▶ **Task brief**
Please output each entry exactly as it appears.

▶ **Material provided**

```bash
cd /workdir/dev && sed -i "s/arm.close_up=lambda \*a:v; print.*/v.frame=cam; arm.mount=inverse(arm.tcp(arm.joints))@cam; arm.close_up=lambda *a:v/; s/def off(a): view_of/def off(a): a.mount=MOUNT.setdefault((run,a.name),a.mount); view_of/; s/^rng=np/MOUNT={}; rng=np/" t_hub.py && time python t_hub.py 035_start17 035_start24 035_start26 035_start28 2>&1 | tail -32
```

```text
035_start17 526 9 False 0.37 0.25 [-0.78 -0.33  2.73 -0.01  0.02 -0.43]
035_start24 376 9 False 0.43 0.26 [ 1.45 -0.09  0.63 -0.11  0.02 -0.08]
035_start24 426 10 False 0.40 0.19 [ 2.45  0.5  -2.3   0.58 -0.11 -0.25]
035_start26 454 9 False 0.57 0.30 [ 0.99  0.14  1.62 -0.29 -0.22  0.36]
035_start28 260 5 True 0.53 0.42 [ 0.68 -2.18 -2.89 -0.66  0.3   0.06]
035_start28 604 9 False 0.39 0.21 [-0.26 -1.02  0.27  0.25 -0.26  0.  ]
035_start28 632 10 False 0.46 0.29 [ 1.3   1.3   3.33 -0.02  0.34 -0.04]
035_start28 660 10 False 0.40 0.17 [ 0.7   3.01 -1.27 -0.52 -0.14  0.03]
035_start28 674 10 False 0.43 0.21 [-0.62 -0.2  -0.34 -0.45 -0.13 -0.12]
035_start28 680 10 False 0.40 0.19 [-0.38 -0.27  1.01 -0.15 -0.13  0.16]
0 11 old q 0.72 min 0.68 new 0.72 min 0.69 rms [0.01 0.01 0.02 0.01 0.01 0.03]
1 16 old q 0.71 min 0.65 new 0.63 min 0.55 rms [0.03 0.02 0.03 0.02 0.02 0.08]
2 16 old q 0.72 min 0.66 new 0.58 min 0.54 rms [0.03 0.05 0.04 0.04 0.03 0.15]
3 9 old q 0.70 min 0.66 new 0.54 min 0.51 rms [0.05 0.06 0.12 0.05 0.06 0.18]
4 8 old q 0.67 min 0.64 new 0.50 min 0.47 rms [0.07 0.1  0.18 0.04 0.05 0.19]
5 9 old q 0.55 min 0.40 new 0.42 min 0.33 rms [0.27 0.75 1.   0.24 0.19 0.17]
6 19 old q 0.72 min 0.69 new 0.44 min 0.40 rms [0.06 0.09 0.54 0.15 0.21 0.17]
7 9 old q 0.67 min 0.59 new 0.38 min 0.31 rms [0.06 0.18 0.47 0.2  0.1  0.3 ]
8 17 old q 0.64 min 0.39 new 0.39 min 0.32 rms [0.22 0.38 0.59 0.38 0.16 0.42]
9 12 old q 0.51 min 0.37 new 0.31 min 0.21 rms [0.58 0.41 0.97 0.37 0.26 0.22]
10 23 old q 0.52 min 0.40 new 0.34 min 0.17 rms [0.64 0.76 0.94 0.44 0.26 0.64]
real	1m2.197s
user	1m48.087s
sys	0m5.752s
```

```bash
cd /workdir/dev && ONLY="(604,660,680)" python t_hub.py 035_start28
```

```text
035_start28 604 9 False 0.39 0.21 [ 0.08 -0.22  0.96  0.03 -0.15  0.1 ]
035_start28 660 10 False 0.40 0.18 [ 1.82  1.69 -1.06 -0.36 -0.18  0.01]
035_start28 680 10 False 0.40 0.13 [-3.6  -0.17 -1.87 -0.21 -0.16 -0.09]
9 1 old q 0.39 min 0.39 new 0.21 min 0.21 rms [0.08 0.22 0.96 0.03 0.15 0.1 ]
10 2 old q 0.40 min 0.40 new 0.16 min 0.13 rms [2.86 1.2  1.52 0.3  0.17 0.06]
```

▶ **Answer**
```bash
cd /workdir/dev && sed -i "s/arm.close_up=lambda \*a:v; print.*/v.frame=cam; arm.mount=inverse(arm.tcp(arm.joints))@cam; arm.close_up=lambda *a:v/; s/def off(a): view_of/def off(a): a.mount=MOUNT.setdefault((run,a.name),a.mount); view_of/; s/^rng=np/MOUNT={}; rng=np/" t_hub.py && time python t_hub.py 035_start17 035_start24 035_start26 035_start28 2>&1 | tail -32
```

```text
035_start17 526 9 False 0.37 0.25 [-0.78 -0.33  2.73 -0.01  0.02 -0.43]
035_start24 376 9 False 0.43 0.26 [ 1.45 -0.09  0.63 -0.11  0.02 -0.08]
035_start24 426 10 False 0.40 0.19 [ 2.45  0.5  -2.3   0.58 -0.11 -0.25]
035_start26 454 9 False 0.57 0.30 [ 0.99  0.14  1.62 -0.29 -0.22  0.36]
035_start28 260 5 True 0.53 0.42 [ 0.68 -2.18 -2.89 -0.66  0.3   0.06]
035_start28 604 9 False 0.39 0.21 [-0.26 -1.02  0.27  0.25 -0.26  0.  ]
035_start28 632 10 False 0.46 0.29 [ 1.3   1.3   3.33 -0.02  0.34 -0.04]
035_start28 660 10 False 0.40 0.17 [ 0.7   3.01 -1.27 -0.52 -0.14  0.03]
035_start28 674 10 False 0.43 0.21 [-0.62 -0.2  -0.34 -0.45 -0.13 -0.12]
035_start28 680 10 False 0.40 0.19 [-0.38 -0.27  1.01 -0.15 -0.13  0.16]
0 11 old q 0.72 min 0.68 new 0.72 min 0.69 rms [0.01 0.01 0.02 0.01 0.01 0.03]
1 16 old q 0.71 min 0.65 new 0.63 min 0.55 rms [0.03 0.02 0.03 0.02 0.02 0.08]
2 16 old q 0.72 min 0.66 new 0.58 min 0.54 rms [0.03 0.05 0.04 0.04 0.03 0.15]
3 9 old q 0.70 min 0.66 new 0.54 min 0.51 rms [0.05 0.06 0.12 0.05 0.06 0.18]
4 8 old q 0.67 min 0.64 new 0.50 min 0.47 rms [0.07 0.1  0.18 0.04 0.05 0.19]
5 9 old q 0.55 min 0.40 new 0.42 min 0.33 rms [0.27 0.75 1.   0.24 0.19 0.17]
6 19 old q 0.72 min 0.69 new 0.44 min 0.40 rms [0.06 0.09 0.54 0.15 0.21 0.17]
7 9 old q 0.67 min 0.59 new 0.38 min 0.31 rms [0.06 0.18 0.47 0.2  0.1  0.3 ]
8 17 old q 0.64 min 0.39 new 0.39 min 0.32 rms [0.22 0.38 0.59 0.38 0.16 0.42]
9 12 old q 0.51 min 0.37 new 0.31 min 0.21 rms [0.58 0.41 0.97 0.37 0.26 0.22]
10 23 old q 0.52 min 0.40 new 0.34 min 0.17 rms [0.64 0.76 0.94 0.44 0.26 0.64]
real	1m2.197s
user	1m48.087s
sys	0m5.752s
```

```bash
cd /workdir/dev && ONLY="(604,660,680)" python t_hub.py 035_start28
```

```text
035_start28 604 9 False 0.39 0.21 [ 0.08 -0.22  0.96  0.03 -0.15  0.1 ]
035_start28 660 10 False 0.40 0.18 [ 1.82  1.69 -1.06 -0.36 -0.18  0.01]
035_start28 680 10 False 0.40 0.13 [-3.6  -0.17 -1.87 -0.21 -0.16 -0.09]
9 1 old q 0.39 min 0.39 new 0.21 min 0.21 rms [0.08 0.22 0.96 0.03 0.15 0.1 ]
10 2 old q 0.40 min 0.40 new 0.16 min 0.13 rms [2.86 1.2  1.52 0.3  0.17 0.06]
```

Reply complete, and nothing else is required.